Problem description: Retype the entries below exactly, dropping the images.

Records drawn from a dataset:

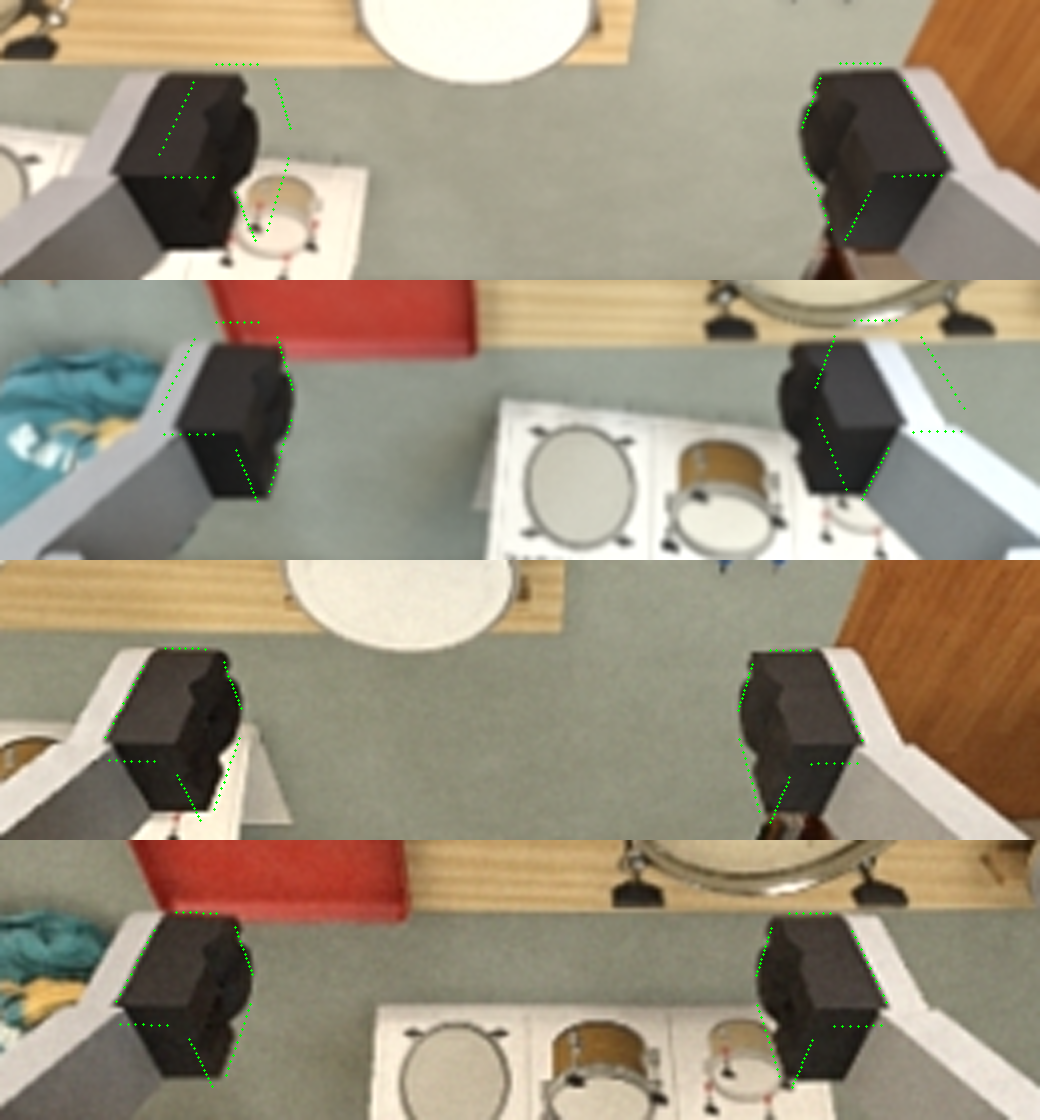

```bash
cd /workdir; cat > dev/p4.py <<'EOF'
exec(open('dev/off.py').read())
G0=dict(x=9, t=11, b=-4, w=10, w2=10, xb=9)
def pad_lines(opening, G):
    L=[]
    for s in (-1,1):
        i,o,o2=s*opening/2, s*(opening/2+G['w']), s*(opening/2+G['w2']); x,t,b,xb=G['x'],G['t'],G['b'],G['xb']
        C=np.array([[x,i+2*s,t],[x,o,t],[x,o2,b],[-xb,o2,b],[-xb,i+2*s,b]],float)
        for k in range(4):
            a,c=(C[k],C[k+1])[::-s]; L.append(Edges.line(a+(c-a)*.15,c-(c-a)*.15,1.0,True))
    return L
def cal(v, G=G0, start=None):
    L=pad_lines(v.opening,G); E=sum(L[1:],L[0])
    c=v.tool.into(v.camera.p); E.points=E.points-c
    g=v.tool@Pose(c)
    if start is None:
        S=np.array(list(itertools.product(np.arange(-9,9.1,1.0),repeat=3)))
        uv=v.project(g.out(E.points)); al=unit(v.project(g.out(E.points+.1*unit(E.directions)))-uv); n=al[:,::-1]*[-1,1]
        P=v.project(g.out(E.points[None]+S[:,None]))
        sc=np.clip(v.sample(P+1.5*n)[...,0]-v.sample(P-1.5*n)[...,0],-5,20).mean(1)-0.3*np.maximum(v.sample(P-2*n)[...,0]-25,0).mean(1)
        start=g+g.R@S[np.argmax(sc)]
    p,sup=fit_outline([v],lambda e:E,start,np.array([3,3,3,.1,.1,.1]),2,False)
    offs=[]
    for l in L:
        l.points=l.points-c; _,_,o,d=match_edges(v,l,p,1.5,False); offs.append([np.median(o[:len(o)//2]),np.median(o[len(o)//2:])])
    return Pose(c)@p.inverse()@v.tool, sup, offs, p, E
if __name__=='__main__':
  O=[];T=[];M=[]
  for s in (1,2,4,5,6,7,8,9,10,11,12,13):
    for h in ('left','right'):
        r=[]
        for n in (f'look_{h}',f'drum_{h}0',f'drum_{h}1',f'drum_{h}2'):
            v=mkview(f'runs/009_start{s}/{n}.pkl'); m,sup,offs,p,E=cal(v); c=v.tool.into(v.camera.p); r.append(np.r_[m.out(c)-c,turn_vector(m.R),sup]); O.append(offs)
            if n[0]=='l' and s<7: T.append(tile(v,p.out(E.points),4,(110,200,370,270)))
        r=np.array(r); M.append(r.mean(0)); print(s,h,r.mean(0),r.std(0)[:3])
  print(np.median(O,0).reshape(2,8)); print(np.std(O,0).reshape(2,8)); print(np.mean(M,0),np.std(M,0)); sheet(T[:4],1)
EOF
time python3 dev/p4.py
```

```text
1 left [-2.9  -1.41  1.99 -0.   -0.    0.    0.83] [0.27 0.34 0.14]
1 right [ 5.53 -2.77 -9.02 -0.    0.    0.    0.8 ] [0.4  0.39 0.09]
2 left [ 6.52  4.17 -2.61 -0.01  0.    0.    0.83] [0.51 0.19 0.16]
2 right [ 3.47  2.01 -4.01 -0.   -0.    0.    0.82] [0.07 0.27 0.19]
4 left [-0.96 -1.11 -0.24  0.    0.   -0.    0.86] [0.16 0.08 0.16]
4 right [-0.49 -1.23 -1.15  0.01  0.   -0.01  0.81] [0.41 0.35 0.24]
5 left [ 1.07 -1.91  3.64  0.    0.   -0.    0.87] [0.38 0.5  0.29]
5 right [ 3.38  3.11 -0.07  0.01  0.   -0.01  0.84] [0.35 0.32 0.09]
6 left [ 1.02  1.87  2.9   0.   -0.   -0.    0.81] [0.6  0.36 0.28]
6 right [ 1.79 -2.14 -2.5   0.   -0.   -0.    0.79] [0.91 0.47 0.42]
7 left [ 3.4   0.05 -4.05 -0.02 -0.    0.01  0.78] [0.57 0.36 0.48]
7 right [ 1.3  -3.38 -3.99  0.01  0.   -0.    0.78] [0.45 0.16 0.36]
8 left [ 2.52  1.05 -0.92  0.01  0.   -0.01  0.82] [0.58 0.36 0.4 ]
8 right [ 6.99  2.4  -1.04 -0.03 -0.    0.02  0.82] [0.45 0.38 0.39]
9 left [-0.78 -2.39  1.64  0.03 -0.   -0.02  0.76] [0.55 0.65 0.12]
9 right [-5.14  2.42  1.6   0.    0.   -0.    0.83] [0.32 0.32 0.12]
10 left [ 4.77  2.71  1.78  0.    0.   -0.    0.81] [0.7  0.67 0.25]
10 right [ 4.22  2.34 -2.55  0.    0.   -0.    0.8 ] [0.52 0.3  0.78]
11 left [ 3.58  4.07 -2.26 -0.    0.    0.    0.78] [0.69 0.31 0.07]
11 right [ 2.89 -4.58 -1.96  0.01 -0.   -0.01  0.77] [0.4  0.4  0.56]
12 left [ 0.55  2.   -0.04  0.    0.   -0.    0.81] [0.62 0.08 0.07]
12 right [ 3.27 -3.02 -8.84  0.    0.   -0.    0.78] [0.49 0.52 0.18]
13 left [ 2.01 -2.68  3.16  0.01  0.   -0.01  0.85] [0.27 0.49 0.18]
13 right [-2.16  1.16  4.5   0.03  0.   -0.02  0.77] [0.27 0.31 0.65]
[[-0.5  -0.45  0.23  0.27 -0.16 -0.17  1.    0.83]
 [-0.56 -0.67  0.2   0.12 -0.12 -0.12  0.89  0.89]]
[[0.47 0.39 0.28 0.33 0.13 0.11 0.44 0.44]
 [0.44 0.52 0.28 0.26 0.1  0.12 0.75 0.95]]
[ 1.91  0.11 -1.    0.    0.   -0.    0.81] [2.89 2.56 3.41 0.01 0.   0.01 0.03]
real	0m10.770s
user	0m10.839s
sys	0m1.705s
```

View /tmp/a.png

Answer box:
```bash
cd /workdir; cat > dev/p4.py <<'EOF'
exec(open('dev/off.py').read())
G0=dict(x=9, t=11, b=-4, w=10, w2=10, xb=9)
def pad_lines(opening, G):
    L=[]
    for s in (-1,1):
        i,o,o2=s*opening/2, s*(opening/2+G['w']), s*(opening/2+G['w2']); x,t,b,xb=G['x'],G['t'],G['b'],G['xb']
        C=np.array([[x,i+2*s,t],[x,o,t],[x,o2,b],[-xb,o2,b],[-xb,i+2*s,b]],float)
        for k in range(4):
            a,c=(C[k],C[k+1])[::-s]; L.append(Edges.line(a+(c-a)*.15,c-(c-a)*.15,1.0,True))
    return L
def cal(v, G=G0, start=None):
    L=pad_lines(v.opening,G); E=sum(L[1:],L[0])
    c=v.tool.into(v.camera.p); E.points=E.points-c
    g=v.tool@Pose(c)
    if start is None:
        S=np.array(list(itertools.product(np.arange(-9,9.1,1.0),repeat=3)))
        uv=v.project(g.out(E.points)); al=unit(v.project(g.out(E.points+.1*unit(E.directions)))-uv); n=al[:,::-1]*[-1,1]
        P=v.project(g.out(E.points[None]+S[:,None]))
        sc=np.clip(v.sample(P+1.5*n)[...,0]-v.sample(P-1.5*n)[...,0],-5,20).mean(1)-0.3*np.maximum(v.sample(P-2*n)[...,0]-25,0).mean(1)
        start=g+g.R@S[np.argmax(sc)]
    p,sup=fit_outline([v],lambda e:E,start,np.array([3,3,3,.1,.1,.1]),2,False)
    offs=[]
    for l in L:
        l.points=l.points-c; _,_,o,d=match_edges(v,l,p,1.5,False); offs.append([np.median(o[:len(o)//2]),np.median(o[len(o)//2:])])
    return Pose(c)@p.inverse()@v.tool, sup, offs, p, E
if __name__=='__main__':
  O=[];T=[];M=[]
  for s in (1,2,4,5,6,7,8,9,10,11,12,13):
    for h in ('left','right'):
        r=[]
        for n in (f'look_{h}',f'drum_{h}0',f'drum_{h}1',f'drum_{h}2'):
            v=mkview(f'runs/009_start{s}/{n}.pkl'); m,sup,offs,p,E=cal(v); c=v.tool.into(v.camera.p); r.append(np.r_[m.out(c)-c,turn_vector(m.R),sup]); O.append(offs)
            if n[0]=='l' and s<7: T.append(tile(v,p.out(E.points),4,(110,200,370,270)))
        r=np.array(r); M.append(r.mean(0)); print(s,h,r.mean(0),r.std(0)[:3])
  print(np.median(O,0).reshape(2,8)); print(np.std(O,0).reshape(2,8)); print(np.mean(M,0),np.std(M,0)); sheet(T[:4],1)
EOF
time python3 dev/p4.py
```

```text
1 left [-2.9  -1.41  1.99 -0.   -0.    0.    0.83] [0.27 0.34 0.14]
1 right [ 5.53 -2.77 -9.02 -0.    0.    0.    0.8 ] [0.4  0.39 0.09]
2 left [ 6.52  4.17 -2.61 -0.01  0.    0.    0.83] [0.51 0.19 0.16]
2 right [ 3.47  2.01 -4.01 -0.   -0.    0.    0.82] [0.07 0.27 0.19]
4 left [-0.96 -1.11 -0.24  0.    0.   -0.    0.86] [0.16 0.08 0.16]
4 right [-0.49 -1.23 -1.15  0.01  0.   -0.01  0.81] [0.41 0.35 0.24]
5 left [ 1.07 -1.91  3.64  0.    0.   -0.    0.87] [0.38 0.5  0.29]
5 right [ 3.38  3.11 -0.07  0.01  0.   -0.01  0.84] [0.35 0.32 0.09]
6 left [ 1.02  1.87  2.9   0.   -0.   -0.    0.81] [0.6  0.36 0.28]
6 right [ 1.79 -2.14 -2.5   0.   -0.   -0.    0.79] [0.91 0.47 0.42]
7 left [ 3.4   0.05 -4.05 -0.02 -0.    0.01  0.78] [0.57 0.36 0.48]
7 right [ 1.3  -3.38 -3.99  0.01  0.   -0.    0.78] [0.45 0.16 0.36]
8 left [ 2.52  1.05 -0.92  0.01  0.   -0.01  0.82] [0.58 0.36 0.4 ]
8 right [ 6.99  2.4  -1.04 -0.03 -0.    0.02  0.82] [0.45 0.38 0.39]
9 left [-0.78 -2.39  1.64  0.03 -0.   -0.02  0.76] [0.55 0.65 0.12]
9 right [-5.14  2.42  1.6   0.    0.   -0.    0.83] [0.32 0.32 0.12]
10 left [ 4.77  2.71  1.78  0.    0.   -0.    0.81] [0.7  0.67 0.25]
10 right [ 4.22  2.34 -2.55  0.    0.   -0.    0.8 ] [0.52 0.3  0.78]
11 left [ 3.58  4.07 -2.26 -0.    0.    0.    0.78] [0.69 0.31 0.07]
11 right [ 2.89 -4.58 -1.96  0.01 -0.   -0.01  0.77] [0.4  0.4  0.56]
12 left [ 0.55  2.   -0.04  0.    0.   -0.    0.81] [0.62 0.08 0.07]
12 right [ 3.27 -3.02 -8.84  0.    0.   -0.    0.78] [0.49 0.52 0.18]
13 left [ 2.01 -2.68  3.16  0.01  0.   -0.01  0.85] [0.27 0.49 0.18]
13 right [-2.16  1.16  4.5   0.03  0.   -0.02  0.77] [0.27 0.31 0.65]
[[-0.5  -0.45  0.23  0.27 -0.16 -0.17  1.    0.83]
 [-0.56 -0.67  0.2   0.12 -0.12 -0.12  0.89  0.89]]
[[0.47 0.39 0.28 0.33 0.13 0.11 0.44 0.44]
 [0.44 0.52 0.28 0.26 0.1  0.12 0.75 0.95]]
[ 1.91  0.11 -1.    0.    0.   -0.    0.81] [2.89 2.56 3.41 0.01 0.   0.01 0.03]
real	0m10.770s
user	0m10.839s
sys	0m1.705s
```

View /tmp/a.png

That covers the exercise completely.